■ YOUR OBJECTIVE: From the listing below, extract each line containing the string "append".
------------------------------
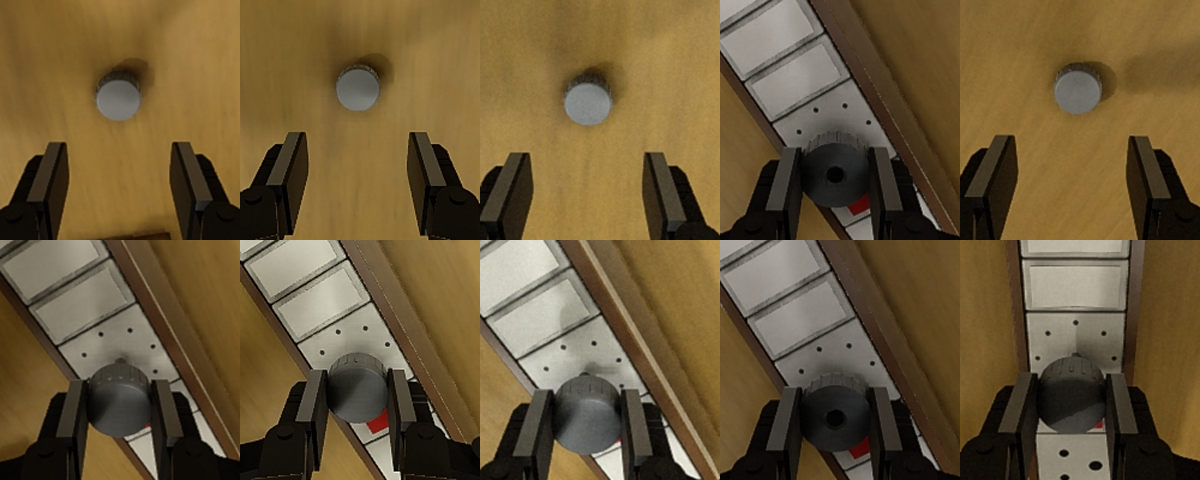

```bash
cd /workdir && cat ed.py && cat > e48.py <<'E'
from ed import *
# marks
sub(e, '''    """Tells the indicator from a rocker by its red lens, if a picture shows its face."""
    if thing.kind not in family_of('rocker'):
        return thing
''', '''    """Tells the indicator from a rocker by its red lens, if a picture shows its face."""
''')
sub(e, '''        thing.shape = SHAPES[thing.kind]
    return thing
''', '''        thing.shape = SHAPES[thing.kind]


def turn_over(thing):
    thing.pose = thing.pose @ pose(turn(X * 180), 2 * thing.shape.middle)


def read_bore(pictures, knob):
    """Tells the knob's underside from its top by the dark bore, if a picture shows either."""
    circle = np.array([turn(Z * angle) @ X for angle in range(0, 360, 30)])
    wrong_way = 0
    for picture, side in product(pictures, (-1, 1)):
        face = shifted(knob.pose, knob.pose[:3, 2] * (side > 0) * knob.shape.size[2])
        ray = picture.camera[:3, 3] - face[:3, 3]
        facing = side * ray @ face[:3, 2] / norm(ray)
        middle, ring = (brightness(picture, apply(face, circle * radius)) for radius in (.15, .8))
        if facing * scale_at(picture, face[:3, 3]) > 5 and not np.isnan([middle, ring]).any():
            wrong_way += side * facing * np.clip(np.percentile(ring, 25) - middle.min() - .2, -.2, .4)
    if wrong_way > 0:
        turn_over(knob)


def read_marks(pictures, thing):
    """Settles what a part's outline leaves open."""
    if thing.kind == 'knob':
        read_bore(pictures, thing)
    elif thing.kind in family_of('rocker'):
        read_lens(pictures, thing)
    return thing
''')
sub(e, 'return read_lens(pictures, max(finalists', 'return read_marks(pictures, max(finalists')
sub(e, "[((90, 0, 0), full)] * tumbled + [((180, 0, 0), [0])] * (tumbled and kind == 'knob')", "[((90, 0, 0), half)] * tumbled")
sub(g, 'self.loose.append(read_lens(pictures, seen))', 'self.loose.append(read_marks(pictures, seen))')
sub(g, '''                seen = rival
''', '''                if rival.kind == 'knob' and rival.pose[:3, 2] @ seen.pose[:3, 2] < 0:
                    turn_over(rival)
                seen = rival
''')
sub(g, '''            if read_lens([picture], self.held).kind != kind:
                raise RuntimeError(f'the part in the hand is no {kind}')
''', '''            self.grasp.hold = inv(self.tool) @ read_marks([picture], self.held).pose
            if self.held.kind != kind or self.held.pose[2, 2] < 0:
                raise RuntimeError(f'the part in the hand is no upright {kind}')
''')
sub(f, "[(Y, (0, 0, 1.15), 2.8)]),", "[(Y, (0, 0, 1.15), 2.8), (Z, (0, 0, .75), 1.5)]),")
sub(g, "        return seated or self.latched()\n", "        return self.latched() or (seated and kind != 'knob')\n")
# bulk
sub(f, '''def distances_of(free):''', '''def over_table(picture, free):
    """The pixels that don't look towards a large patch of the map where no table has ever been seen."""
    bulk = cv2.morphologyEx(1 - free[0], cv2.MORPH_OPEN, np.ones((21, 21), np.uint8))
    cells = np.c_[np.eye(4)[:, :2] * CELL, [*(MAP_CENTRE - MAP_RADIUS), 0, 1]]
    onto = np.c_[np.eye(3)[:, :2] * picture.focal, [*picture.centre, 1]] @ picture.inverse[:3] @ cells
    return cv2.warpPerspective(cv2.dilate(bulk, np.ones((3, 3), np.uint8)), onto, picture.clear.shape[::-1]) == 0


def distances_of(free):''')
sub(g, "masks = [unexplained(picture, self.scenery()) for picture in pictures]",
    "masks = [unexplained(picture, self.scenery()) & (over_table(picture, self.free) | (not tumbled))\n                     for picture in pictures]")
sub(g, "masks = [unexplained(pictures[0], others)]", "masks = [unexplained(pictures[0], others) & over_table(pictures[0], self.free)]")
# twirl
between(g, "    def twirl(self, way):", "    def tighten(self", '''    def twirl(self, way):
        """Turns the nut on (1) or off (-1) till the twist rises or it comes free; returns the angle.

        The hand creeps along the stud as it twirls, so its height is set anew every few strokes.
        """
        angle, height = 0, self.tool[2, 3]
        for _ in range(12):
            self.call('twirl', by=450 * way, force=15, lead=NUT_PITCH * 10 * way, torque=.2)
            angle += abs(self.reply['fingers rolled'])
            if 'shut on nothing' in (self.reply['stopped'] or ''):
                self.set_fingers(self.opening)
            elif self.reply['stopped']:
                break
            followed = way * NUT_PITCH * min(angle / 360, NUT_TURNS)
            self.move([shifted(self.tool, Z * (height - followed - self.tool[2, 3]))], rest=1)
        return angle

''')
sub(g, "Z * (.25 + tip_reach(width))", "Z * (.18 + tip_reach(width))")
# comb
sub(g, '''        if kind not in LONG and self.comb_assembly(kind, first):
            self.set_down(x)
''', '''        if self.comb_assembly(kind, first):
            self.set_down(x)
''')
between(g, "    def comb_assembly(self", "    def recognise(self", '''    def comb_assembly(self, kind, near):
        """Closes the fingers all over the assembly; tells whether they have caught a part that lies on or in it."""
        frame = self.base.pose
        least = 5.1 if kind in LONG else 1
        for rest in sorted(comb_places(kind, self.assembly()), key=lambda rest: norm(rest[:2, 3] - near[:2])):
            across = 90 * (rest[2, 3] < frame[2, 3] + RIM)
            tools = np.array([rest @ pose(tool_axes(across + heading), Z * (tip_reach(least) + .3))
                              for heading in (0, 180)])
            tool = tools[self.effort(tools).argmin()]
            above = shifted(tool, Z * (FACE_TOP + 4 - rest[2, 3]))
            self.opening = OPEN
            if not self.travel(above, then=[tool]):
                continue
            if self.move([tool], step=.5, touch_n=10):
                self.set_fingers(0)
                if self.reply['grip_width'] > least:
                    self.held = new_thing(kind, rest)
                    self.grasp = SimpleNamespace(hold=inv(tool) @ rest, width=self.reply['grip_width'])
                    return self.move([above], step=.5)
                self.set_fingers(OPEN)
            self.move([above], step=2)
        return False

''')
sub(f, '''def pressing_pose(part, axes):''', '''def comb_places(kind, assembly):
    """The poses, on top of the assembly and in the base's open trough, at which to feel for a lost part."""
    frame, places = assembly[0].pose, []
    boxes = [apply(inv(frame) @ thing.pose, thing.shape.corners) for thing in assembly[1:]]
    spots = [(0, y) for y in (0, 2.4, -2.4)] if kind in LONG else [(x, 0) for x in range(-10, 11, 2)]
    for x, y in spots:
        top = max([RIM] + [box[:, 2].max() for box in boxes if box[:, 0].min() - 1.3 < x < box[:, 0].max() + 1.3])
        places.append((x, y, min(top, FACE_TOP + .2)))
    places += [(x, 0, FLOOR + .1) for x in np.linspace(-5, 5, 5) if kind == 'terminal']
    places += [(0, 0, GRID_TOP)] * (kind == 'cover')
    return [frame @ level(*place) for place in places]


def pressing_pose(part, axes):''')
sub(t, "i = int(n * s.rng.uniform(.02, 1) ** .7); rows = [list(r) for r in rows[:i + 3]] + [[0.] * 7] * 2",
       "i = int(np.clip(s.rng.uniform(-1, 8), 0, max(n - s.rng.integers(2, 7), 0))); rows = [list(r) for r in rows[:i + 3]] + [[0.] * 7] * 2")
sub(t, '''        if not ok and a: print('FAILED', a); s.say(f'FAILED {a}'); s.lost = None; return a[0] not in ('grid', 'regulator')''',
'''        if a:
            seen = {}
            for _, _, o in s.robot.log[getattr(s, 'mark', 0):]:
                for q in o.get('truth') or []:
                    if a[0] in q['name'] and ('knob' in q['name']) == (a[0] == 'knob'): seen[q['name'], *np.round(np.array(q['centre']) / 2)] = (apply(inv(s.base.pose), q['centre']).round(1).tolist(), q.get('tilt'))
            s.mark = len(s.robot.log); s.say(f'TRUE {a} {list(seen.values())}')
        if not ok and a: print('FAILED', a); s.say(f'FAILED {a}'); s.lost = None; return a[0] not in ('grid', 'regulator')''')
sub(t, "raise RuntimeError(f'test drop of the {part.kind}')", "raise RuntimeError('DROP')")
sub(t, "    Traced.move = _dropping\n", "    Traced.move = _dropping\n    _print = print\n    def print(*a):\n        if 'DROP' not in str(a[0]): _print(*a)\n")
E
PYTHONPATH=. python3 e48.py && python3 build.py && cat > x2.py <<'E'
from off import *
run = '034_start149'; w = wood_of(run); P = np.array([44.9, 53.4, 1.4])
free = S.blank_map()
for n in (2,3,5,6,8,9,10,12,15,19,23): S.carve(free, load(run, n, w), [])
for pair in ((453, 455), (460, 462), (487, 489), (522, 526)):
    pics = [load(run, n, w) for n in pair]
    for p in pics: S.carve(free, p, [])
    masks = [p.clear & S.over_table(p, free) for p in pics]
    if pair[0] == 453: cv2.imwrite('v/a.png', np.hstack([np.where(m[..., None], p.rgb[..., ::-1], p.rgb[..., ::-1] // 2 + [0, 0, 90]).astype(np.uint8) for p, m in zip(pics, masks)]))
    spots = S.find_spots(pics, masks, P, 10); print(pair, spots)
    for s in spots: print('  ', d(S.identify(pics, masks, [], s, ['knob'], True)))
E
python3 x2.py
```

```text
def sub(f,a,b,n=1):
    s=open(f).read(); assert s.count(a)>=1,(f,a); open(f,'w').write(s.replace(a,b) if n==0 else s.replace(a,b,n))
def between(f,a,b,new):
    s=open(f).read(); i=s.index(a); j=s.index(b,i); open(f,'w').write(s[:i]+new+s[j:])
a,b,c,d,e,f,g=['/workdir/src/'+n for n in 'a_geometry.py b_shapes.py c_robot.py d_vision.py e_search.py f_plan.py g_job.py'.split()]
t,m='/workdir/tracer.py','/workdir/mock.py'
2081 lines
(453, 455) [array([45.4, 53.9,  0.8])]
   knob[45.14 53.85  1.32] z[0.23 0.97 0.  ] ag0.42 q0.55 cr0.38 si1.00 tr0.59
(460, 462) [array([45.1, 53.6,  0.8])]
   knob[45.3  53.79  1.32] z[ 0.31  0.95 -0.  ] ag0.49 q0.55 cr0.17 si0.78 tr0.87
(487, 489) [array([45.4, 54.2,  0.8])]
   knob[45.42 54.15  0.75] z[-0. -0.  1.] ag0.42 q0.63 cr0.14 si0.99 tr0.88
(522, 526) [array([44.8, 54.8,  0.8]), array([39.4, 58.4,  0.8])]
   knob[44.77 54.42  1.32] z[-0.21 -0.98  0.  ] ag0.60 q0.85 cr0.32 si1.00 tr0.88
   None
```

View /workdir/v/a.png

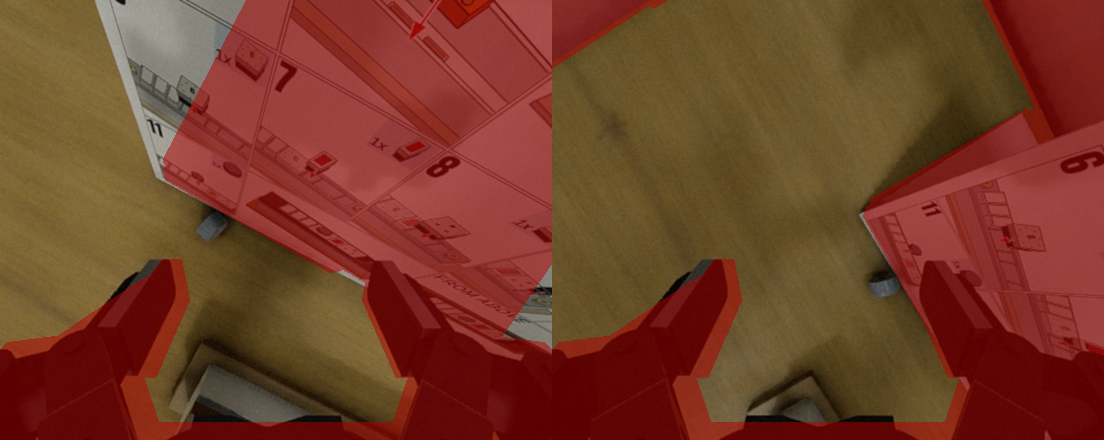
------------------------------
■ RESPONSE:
sub(g, 'self.loose.append(read_lens(pictures, seen))', 'self.loose.append(read_marks(pictures, seen))')
        places.append((x, y, min(top, FACE_TOP + .2)))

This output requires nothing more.